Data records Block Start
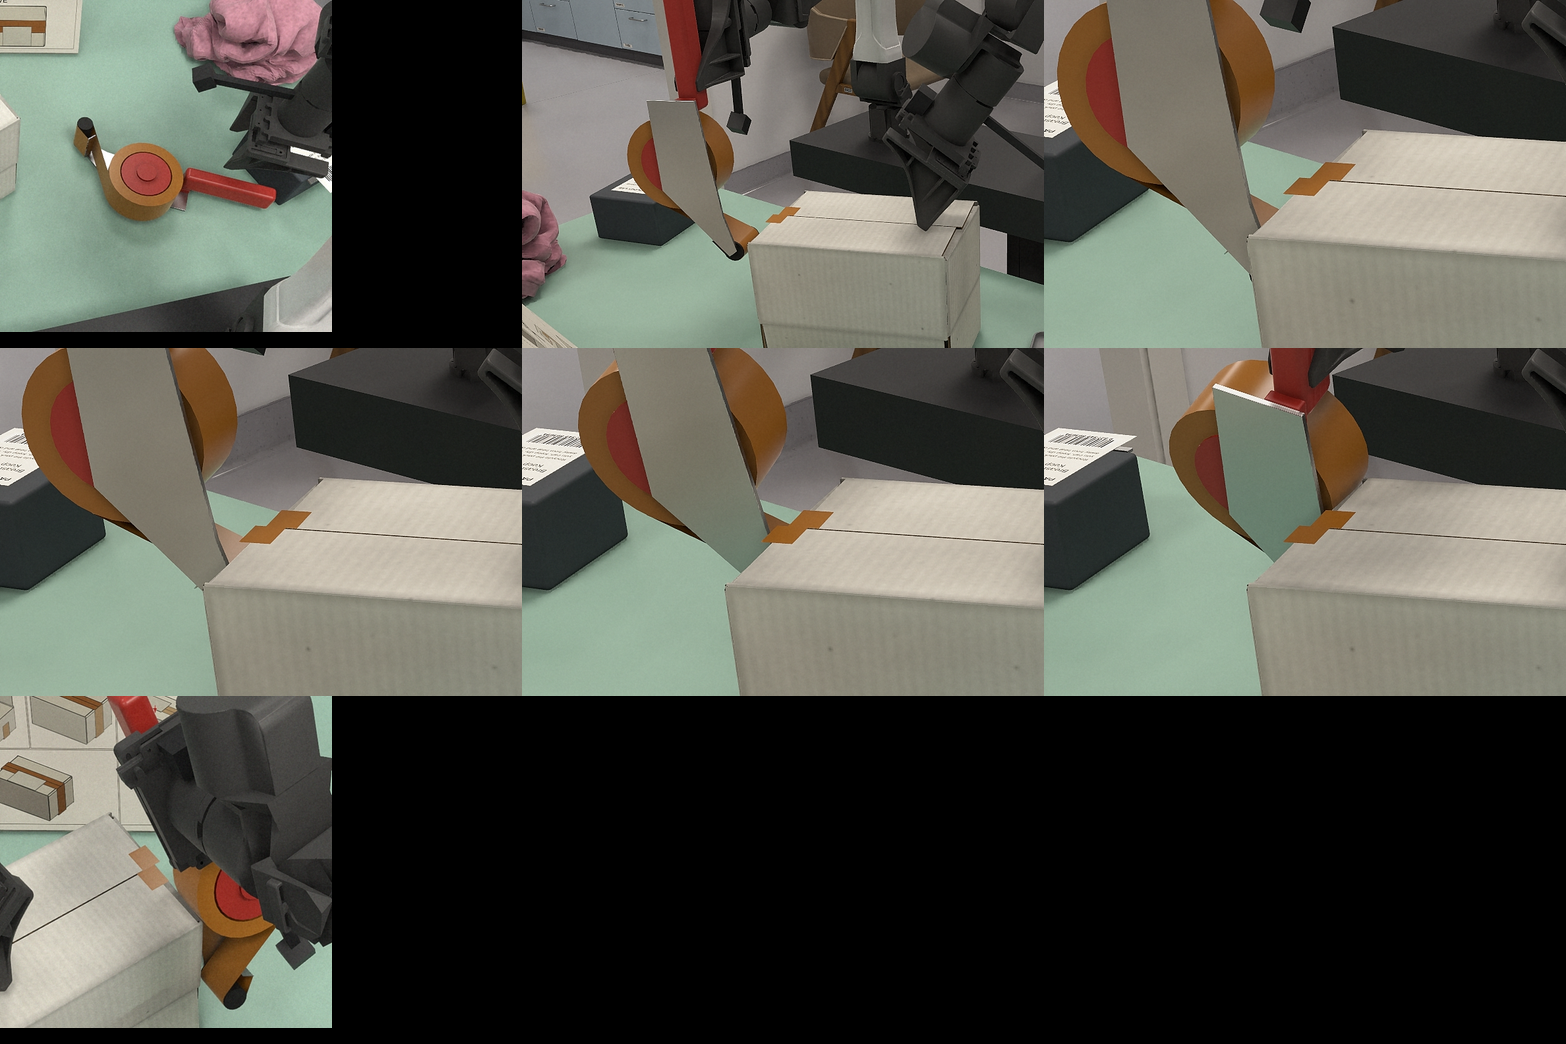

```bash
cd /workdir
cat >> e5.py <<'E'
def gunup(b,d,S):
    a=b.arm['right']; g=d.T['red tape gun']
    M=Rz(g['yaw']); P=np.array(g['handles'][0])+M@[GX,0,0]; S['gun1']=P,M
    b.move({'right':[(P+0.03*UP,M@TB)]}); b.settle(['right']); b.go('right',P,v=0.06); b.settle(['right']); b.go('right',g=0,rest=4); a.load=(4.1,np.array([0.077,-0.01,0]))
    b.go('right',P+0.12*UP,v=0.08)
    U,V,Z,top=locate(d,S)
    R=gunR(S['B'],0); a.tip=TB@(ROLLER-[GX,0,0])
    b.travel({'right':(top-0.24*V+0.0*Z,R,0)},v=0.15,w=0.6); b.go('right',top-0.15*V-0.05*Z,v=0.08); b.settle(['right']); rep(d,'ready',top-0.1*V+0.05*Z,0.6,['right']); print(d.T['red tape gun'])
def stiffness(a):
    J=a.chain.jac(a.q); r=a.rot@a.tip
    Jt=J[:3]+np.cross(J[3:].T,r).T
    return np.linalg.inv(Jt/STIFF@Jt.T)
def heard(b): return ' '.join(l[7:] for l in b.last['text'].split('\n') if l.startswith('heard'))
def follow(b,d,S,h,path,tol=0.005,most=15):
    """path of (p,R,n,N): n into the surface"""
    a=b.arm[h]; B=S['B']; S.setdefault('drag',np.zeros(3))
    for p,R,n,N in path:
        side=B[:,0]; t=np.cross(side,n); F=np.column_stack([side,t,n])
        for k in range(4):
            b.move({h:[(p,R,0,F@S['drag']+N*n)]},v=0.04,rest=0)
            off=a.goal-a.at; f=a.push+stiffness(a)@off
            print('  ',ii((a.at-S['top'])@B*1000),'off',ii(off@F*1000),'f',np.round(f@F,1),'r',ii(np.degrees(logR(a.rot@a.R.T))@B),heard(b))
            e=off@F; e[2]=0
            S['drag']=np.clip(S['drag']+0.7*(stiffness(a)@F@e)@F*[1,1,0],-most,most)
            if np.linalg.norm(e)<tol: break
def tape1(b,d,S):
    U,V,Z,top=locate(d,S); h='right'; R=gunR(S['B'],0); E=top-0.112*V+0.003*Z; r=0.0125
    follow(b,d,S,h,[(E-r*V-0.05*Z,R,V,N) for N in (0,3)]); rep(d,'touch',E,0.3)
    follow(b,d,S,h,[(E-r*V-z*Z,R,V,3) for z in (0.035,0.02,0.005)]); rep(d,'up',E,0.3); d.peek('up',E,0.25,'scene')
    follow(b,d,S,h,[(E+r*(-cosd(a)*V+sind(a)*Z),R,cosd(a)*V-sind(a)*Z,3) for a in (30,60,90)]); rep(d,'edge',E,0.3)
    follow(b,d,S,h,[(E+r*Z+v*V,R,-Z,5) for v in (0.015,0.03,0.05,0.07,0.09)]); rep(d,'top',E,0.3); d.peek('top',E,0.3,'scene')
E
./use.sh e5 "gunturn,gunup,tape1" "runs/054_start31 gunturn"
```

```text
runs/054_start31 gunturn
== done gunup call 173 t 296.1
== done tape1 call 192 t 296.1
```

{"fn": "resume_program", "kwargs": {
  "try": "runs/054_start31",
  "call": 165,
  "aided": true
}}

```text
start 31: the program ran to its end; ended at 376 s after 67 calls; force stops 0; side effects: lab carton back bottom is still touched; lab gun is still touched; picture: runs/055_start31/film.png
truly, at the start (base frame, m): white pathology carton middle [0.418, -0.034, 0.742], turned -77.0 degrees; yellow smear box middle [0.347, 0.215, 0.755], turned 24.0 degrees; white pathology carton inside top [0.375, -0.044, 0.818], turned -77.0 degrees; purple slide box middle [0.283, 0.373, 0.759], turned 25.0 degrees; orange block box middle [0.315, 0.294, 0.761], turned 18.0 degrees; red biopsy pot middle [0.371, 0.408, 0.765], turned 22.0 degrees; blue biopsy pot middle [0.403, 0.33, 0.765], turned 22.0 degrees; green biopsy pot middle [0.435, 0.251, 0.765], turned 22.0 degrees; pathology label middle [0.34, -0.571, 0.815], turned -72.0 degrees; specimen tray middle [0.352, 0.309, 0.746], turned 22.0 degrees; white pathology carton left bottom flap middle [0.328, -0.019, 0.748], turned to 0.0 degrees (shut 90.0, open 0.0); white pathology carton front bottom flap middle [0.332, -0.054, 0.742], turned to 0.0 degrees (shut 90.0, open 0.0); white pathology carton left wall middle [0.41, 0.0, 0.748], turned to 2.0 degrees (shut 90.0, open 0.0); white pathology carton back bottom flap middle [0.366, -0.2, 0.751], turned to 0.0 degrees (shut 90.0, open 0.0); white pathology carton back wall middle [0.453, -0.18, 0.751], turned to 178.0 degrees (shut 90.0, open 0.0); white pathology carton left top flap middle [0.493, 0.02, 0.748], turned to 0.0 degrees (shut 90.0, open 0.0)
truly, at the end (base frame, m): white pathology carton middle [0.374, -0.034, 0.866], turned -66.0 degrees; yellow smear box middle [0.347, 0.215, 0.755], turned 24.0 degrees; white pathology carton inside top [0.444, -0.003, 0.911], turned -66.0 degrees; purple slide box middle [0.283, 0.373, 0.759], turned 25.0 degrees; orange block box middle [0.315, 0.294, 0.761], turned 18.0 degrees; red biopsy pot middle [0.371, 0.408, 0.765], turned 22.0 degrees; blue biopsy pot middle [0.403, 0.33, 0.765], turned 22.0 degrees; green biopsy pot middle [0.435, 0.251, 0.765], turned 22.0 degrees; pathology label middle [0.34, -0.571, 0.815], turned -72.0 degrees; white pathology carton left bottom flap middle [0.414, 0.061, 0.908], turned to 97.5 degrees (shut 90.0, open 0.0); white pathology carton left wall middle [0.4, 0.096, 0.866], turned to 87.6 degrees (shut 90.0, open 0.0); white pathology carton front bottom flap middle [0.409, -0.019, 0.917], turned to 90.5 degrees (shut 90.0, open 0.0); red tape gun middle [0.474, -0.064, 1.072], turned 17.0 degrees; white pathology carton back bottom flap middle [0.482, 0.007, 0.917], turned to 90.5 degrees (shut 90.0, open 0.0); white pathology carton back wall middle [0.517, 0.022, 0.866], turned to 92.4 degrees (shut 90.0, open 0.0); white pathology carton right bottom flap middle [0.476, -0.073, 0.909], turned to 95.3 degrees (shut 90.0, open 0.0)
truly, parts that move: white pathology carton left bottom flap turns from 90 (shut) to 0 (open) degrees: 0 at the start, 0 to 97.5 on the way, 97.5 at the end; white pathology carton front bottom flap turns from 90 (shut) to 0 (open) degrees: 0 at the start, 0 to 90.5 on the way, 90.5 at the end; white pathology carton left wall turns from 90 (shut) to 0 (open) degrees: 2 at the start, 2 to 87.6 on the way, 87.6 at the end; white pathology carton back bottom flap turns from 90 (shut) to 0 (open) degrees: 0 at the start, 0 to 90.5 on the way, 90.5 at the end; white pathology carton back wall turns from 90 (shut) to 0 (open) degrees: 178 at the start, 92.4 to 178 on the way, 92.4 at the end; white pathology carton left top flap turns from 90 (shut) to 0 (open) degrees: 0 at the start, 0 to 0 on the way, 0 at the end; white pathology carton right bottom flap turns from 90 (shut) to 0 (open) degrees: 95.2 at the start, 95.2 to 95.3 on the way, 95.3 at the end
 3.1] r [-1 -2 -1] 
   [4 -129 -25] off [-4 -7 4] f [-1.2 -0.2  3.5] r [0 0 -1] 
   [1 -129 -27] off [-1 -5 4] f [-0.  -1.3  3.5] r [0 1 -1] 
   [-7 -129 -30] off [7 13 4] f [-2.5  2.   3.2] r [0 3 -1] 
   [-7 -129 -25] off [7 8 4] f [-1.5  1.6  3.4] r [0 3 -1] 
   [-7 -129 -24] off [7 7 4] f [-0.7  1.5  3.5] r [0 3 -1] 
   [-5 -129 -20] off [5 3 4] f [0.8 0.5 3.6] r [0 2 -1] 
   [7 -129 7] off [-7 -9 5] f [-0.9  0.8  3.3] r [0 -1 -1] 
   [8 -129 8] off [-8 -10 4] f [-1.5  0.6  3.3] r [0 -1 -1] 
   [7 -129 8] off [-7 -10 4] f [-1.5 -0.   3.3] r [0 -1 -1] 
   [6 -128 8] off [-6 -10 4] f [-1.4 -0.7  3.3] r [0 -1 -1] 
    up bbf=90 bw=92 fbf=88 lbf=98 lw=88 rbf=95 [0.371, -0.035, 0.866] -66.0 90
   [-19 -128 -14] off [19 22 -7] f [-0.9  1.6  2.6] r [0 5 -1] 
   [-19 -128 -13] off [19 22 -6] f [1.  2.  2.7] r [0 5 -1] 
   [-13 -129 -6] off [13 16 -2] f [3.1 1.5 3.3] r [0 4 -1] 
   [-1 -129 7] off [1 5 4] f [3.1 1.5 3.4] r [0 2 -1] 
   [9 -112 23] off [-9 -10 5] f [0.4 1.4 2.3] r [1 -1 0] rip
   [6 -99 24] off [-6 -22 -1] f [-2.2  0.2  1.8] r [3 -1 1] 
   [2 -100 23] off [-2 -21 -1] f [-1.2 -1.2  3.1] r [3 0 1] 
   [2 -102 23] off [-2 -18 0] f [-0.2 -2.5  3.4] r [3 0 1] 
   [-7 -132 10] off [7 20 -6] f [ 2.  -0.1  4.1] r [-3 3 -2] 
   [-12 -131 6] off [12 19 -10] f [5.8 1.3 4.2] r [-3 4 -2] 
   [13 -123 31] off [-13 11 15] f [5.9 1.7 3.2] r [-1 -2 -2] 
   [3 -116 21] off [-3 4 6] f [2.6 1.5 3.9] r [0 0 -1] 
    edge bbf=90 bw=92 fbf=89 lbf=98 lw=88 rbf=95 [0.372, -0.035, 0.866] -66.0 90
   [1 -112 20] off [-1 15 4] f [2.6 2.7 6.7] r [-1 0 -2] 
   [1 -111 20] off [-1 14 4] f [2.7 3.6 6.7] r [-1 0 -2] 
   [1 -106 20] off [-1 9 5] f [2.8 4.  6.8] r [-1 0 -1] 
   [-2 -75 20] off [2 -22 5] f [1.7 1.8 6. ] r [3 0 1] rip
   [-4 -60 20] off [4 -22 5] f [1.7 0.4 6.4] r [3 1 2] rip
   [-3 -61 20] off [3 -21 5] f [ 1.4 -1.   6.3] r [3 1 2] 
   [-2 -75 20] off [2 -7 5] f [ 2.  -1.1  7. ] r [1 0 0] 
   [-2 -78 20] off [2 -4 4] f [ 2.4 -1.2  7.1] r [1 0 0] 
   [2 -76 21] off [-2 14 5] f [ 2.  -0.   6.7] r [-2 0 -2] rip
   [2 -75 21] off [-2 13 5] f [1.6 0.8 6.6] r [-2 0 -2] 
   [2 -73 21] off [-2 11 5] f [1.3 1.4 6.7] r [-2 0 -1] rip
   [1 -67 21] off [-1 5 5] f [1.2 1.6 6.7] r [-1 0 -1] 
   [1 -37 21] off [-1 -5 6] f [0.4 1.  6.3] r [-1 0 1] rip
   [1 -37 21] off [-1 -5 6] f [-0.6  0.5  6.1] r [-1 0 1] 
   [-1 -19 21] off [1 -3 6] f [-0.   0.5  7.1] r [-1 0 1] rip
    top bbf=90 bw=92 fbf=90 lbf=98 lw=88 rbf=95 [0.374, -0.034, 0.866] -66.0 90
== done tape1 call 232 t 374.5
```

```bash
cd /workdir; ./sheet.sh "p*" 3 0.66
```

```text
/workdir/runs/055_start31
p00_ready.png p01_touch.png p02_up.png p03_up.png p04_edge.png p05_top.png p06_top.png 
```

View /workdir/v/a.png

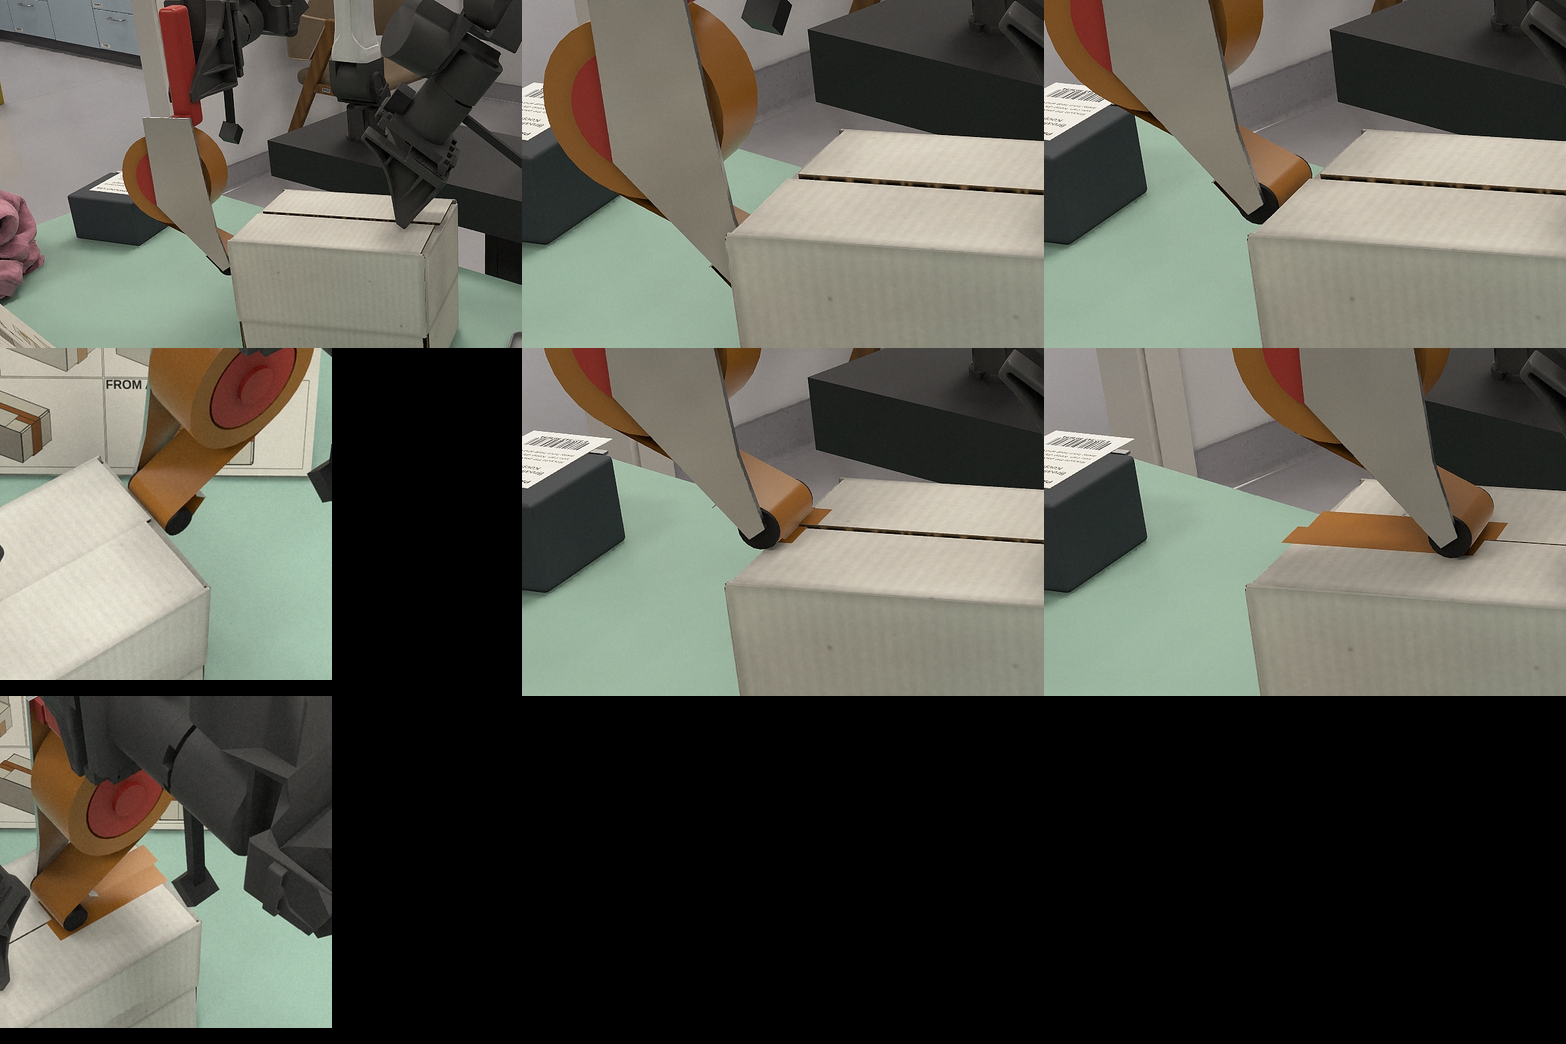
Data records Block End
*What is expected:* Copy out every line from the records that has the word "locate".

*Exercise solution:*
    U,V,Z,top=locate(d,S)
    U,V,Z,top=locate(d,S); h='right'; R=gunR(S['B'],0); E=top-0.112*V+0.003*Z; r=0.0125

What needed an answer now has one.